Brent O’Leary volunteering at Elmhurst Hospital at the height of the pandemic in 2020

March 23, 2021 Op-Ed By Brent O’Leary

In our second year of pandemic life, having lost over half a million Americans lives, we face a cycle of surge and mutation alongside a significant burden of illness and deaths for years to come.

There has never been a more compelling time for health reform. We need to pass the New York Health Act now.

The New York Health Act will provide comprehensive health care coverage for every person who lives or works full time in New York State.

It is all too apparent how staggering injustices baked into our pre-pandemic norms cost us tremendously. While life expectancy dropped last year, that figure is twice as high for Latinos and three times higher among Black Americans. Our broader economy does not escape the generational damage done by deep-rooted disparities.

We need a functional healthcare infrastructure and to achieve that, decades of disinvestments aimed at our vulnerable communities must stop.

Our healthcare system fails at its most basic functions, despite being expensive and accelerating in cost.

Consider how patient care is based on insurance status instead of care standards. Basic benefits like paid sick days or parental leave are at discretion of employers.

Life choices like the freedom to work independently or start a business is limited because of fear of losing coverage or access to preferred providers. These arrangements are discordant with health goals or the needs of a rapidly changing workforce.

Despite increasing health insurance coverage, fewer people can afford care because of skyrocketing premiums, deductibles, and co-pays.

Brent O’Leary is a candidate running for the 26th district council seat

The result is delays in seeing a doctor until illness has progressed and require more intervention, by which point treatment is cost prohibitive. Profit tracks alongside illness severity, so that even the wealthy are just one accident or diagnosis away from significant asset loss.

This system is breaking our clinicians and healthcare workforce. Physicians increasingly can’t practice independently and find themselves expendable in a revenue-driven environment whose goals are at odds with health and wellness. Administrative tasks tied to insurance arrangements mean clinicians spend less and less time with patients.
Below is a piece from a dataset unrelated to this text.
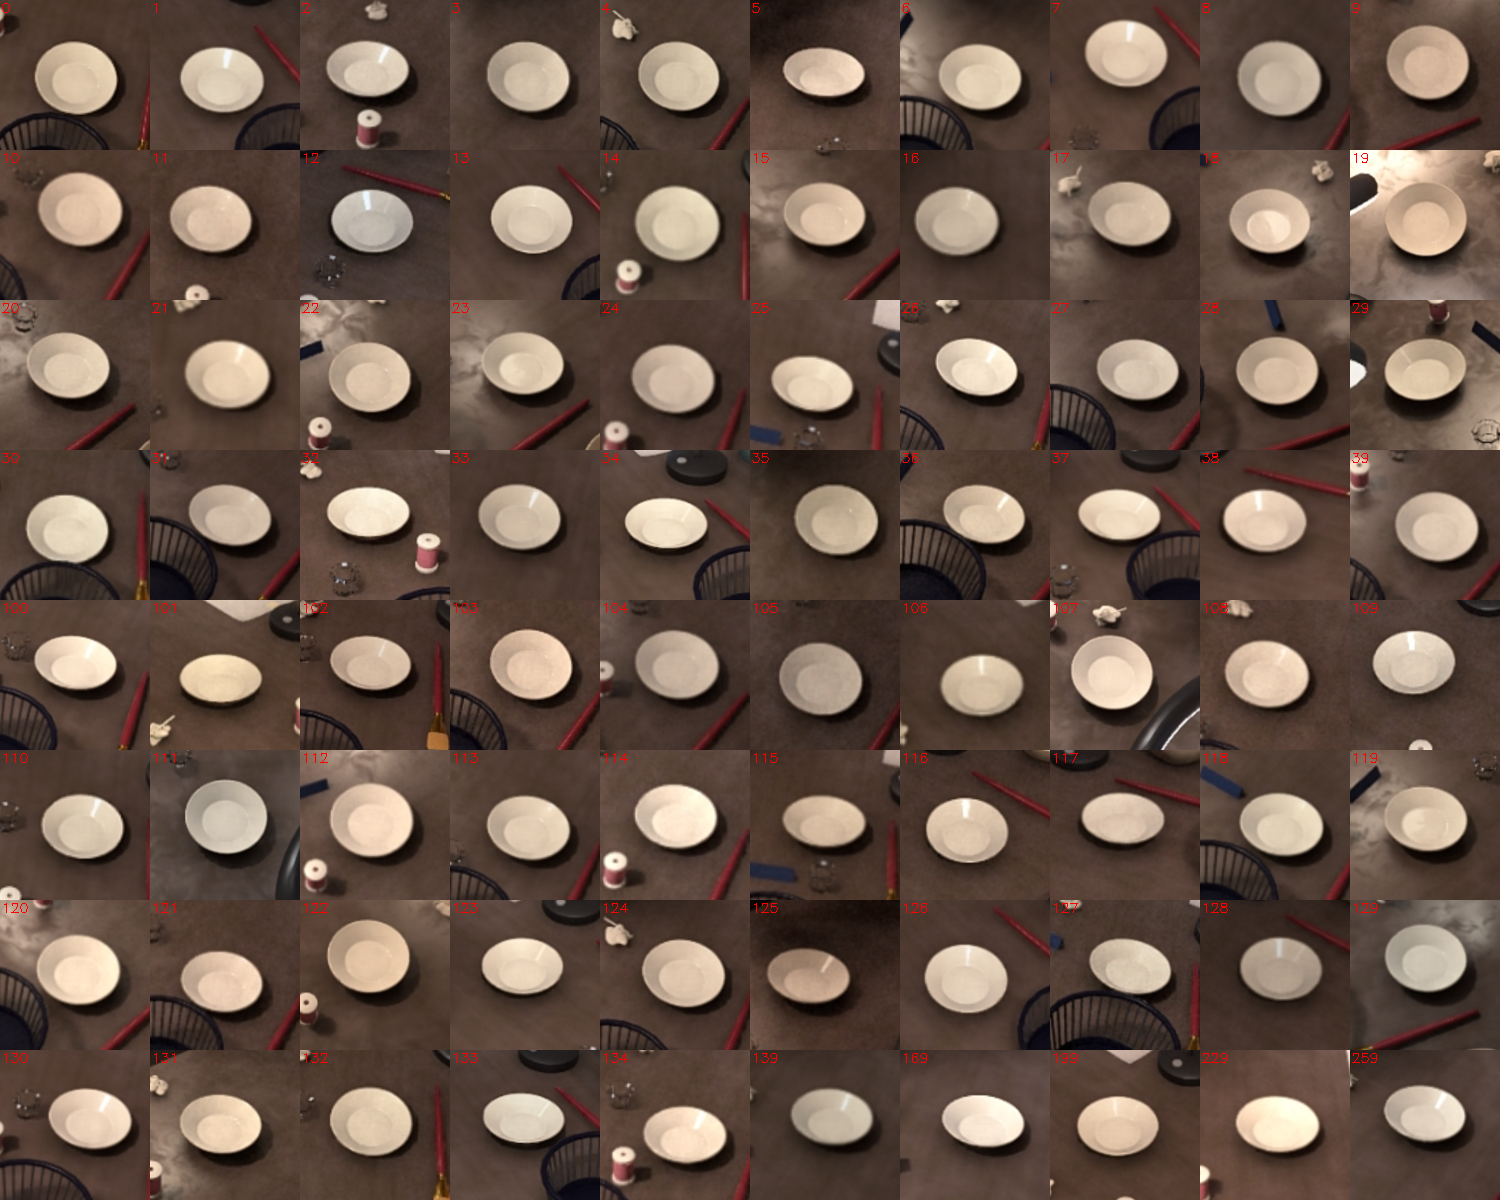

The very subsidies that were designed to support our poorest zip codes are instead diverted to private hospitals serving the fewest but wealthiest patients. During a pandemic many healthcare workers were furloughed while community clinics and primary care practices were forced to close.

All of these are underscored by record profits at the height of the coronavirus emergency by insurance and hospital corporations, all consolidating to outcompete each other over the price of care. When profits are driven by disease and suffering, patients are no longer healthcare consumers. Patients in this system are products whose health status are commoditized.

The practice of profiteering off our suffering must stop. We must reclaim our resources.

Poll after poll show that New Yorkers support the ideas in the New York Health Act. Meaningful health reform is possible with this key legislation. It passed in our State Assembly four times. We must do it again and get it passed in the State Senate.

The New York Health Care Act by providing health care to all New Yorkers takes on the inequities and injustices in our healthcare system that were exploited by this coronavirus. It re-allocates resources to serve all New Yorkers, not just the wealthy.

It ensures access to primary care services, medically necessary testing, prescribed treatments and vaccines. Benefits such as parental or sick leave will no longer be tied to employment status or wealth and it removes the massive administrative overhead and bureaucracy, re-aligning the relationship of nurses and physicians back to patients.

It represents a shift in emphasis from illness-based care to preventive primary care, and focuses on helping New Yorkers achieve our most optimal health and well-being.

Balancing the New York State budget should not fall on the backs of the working class. To put this imperative into context, tremendous pressure on our healthcare system will only grow in the new Covid normal.

Worse, the social and economic corollaries from widening gaps in equity, access and affordability are being eclipsed by emergent crises. Exponential change can’t be addressed by conventional means. Equitable healthcare legislation is a bold and necessary action to safeguard our future.

For practicality, healthcare reform belongs to broader strategic conversations. Decades of brutal austerity measures devastated not just our public health infrastructure, it also destroyed other safety nets that we each paid into for just such events like a pandemic or extreme weather, when only a robust government response can protect us all.

New Yorkers deserve equitable opportunities toward health. We are at an inflection point. Serious threats will continue to push our healthcare system to the brink of collapse. I echo our Health Commissioner Dave Chokshi in asserting that this pandemic is both tragedy and testament to what can change when the will is there. I join this broad and rapidly growing coalition and movement, to demand fiscal equity and enact meaningful reform in healthcare.

Our strength in District 26 lies in our diversity, and we are only as strong as our most vulnerable. We owe ourselves and our youngest New Yorkers a shot at equitable opportunities towards health and wealth. The time to act is now. Join us in getting the New York Health Care Act passed.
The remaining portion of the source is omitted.